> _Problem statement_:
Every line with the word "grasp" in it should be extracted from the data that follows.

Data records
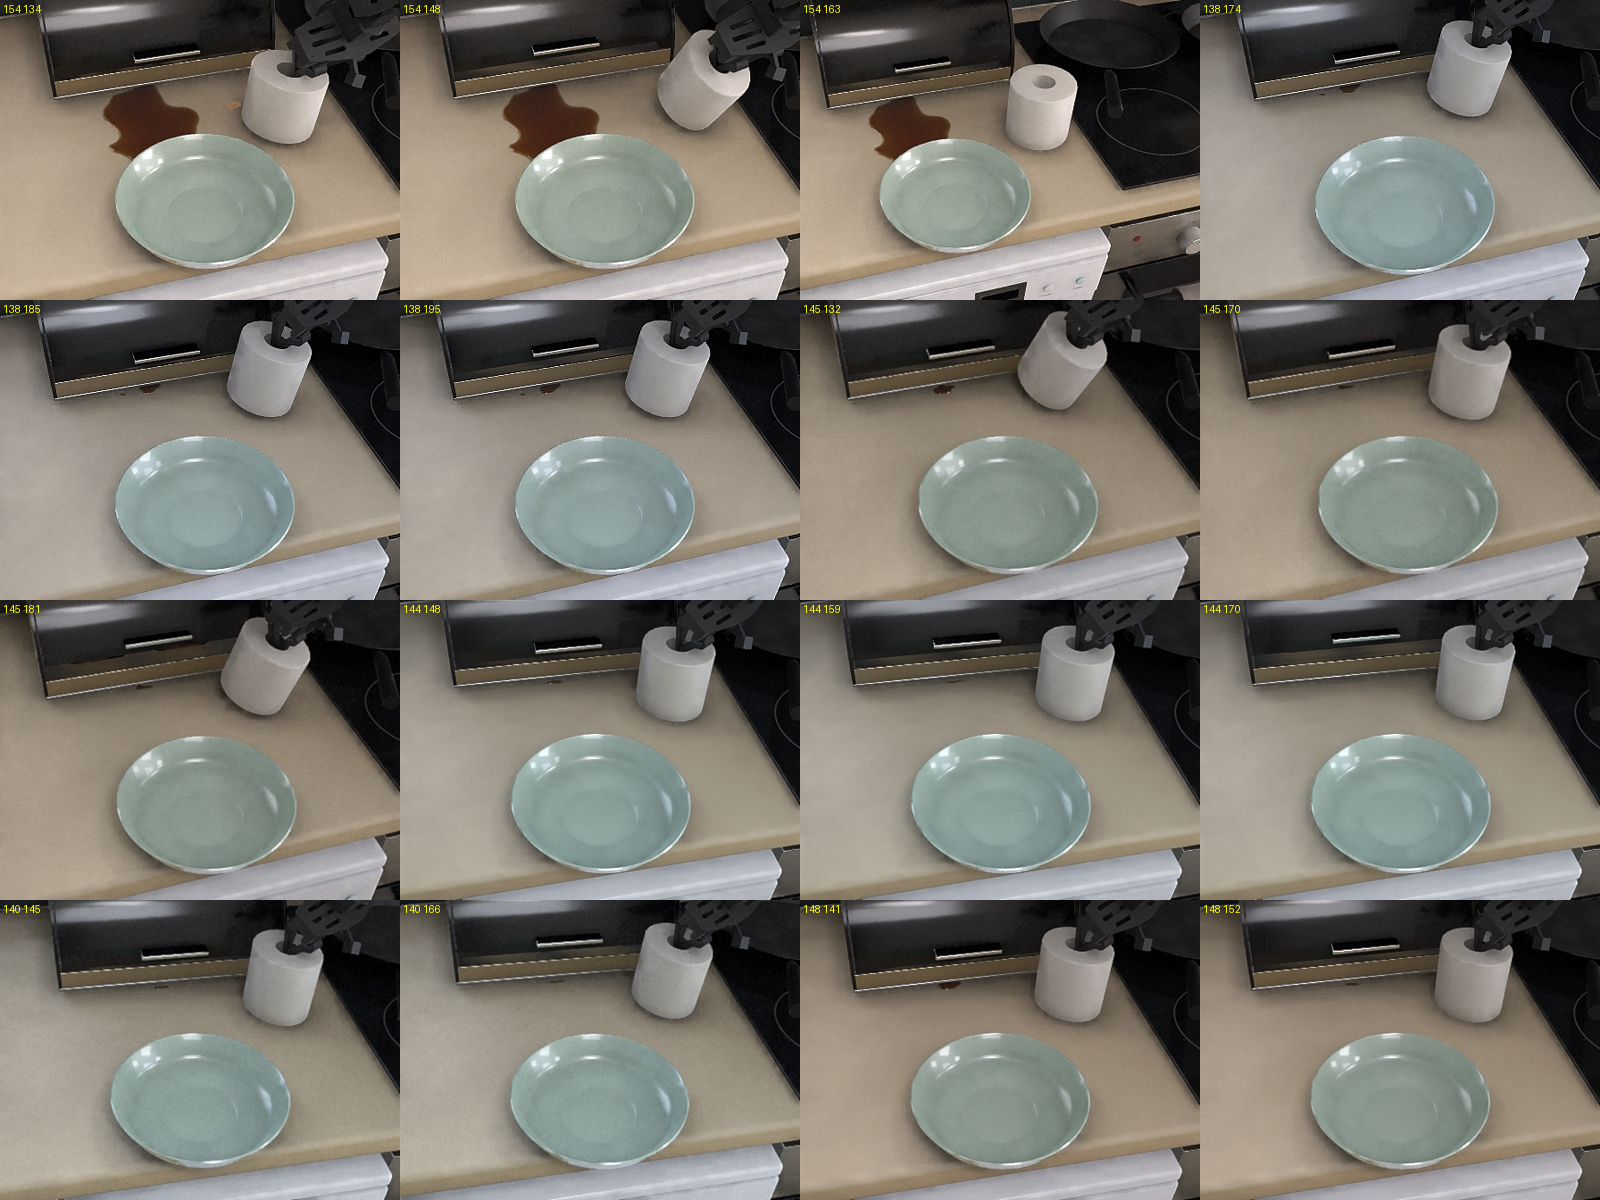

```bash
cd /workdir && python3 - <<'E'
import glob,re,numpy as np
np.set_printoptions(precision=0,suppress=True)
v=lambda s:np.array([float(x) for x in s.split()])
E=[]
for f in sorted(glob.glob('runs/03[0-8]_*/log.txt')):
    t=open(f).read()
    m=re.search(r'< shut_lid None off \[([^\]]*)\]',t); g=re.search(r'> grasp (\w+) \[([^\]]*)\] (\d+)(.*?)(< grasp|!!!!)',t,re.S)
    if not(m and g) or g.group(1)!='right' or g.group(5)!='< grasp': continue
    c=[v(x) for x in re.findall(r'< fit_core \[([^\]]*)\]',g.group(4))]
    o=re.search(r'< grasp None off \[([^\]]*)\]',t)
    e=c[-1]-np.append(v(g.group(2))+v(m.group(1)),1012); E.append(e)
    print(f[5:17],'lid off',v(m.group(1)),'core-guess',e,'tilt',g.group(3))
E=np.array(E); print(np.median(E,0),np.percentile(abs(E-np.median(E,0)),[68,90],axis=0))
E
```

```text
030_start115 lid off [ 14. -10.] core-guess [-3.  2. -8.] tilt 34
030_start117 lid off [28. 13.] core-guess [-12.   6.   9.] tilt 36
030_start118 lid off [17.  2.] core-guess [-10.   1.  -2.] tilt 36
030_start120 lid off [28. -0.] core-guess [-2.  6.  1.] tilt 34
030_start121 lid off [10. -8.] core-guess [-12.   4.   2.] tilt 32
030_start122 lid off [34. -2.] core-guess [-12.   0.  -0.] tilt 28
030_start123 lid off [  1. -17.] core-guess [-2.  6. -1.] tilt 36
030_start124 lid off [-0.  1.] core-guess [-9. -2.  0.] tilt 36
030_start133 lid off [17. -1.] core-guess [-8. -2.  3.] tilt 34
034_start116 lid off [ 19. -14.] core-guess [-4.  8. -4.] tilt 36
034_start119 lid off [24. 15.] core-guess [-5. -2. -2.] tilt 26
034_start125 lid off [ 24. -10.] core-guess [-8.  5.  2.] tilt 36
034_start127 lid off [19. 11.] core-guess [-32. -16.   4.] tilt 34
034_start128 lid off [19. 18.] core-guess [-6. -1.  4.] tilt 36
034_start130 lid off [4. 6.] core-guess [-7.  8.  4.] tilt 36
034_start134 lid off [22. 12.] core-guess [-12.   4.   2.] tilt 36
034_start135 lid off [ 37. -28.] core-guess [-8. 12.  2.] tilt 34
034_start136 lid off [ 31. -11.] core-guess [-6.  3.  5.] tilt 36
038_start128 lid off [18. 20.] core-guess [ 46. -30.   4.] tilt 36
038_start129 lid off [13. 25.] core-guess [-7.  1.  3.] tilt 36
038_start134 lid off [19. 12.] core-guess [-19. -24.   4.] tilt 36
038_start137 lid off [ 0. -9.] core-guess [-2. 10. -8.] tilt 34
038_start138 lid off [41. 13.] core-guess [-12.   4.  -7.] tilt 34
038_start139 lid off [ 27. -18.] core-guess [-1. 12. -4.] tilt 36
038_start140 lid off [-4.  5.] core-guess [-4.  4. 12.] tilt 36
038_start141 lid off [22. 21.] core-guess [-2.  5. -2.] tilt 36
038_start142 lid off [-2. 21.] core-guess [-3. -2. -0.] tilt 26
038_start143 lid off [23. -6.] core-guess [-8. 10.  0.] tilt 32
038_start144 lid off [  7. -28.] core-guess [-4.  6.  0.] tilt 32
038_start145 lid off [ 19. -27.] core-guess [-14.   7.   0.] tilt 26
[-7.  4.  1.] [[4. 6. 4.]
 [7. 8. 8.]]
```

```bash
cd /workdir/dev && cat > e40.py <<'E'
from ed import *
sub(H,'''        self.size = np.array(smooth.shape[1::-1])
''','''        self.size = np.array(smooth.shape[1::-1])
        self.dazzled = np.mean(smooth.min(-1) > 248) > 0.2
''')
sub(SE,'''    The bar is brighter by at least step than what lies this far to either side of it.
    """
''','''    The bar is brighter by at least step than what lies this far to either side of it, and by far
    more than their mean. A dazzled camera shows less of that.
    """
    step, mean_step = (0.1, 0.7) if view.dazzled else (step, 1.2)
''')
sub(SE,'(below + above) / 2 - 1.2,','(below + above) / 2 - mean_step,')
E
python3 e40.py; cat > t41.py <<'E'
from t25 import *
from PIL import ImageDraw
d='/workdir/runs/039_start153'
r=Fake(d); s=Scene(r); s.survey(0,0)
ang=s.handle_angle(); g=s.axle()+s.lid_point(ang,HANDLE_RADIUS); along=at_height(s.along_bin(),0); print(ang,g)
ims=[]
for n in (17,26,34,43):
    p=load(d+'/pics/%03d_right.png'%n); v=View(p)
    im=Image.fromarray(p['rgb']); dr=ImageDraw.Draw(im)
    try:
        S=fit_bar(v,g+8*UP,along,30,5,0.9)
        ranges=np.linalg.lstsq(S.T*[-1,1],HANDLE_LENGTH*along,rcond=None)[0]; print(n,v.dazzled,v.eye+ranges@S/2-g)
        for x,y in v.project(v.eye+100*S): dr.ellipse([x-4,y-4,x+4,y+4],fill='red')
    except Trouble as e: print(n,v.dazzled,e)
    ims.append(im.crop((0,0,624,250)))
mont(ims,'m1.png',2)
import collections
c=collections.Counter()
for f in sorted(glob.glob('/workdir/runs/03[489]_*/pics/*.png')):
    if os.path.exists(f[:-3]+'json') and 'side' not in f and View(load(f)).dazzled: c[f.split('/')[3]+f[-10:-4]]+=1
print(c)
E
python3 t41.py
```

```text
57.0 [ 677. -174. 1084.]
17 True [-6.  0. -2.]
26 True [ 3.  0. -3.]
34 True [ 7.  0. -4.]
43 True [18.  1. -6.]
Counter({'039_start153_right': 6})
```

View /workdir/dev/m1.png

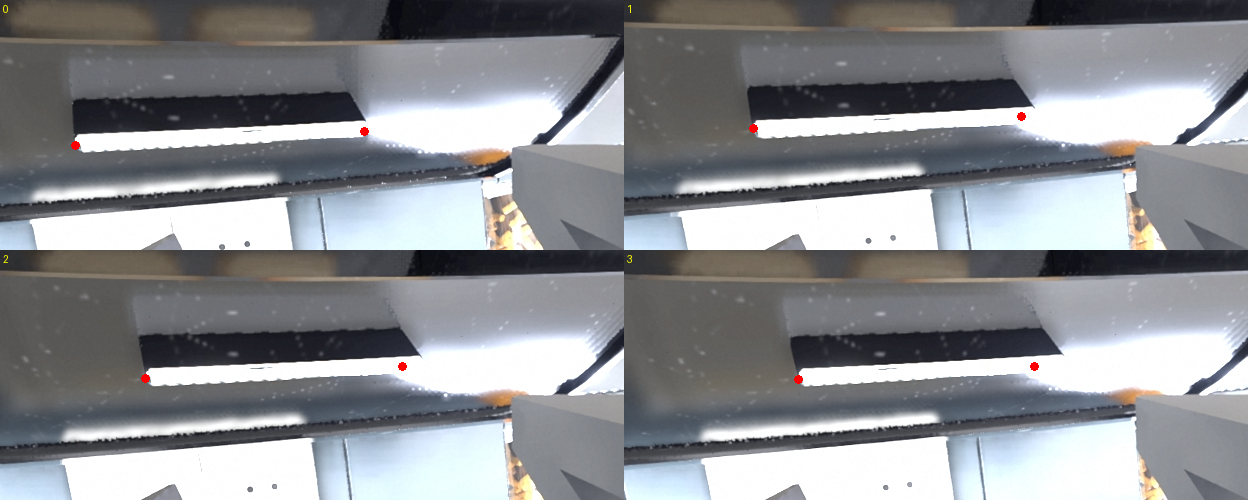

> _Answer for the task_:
    m=re.search(r'< shut_lid None off \[([^\]]*)\]',t); g=re.search(r'> grasp (\w+) \[([^\]]*)\] (\d+)(.*?)(< grasp|!!!!)',t,re.S)
    if not(m and g) or g.group(1)!='right' or g.group(5)!='< grasp': continue
    o=re.search(r'< grasp None off \[([^\]]*)\]',t)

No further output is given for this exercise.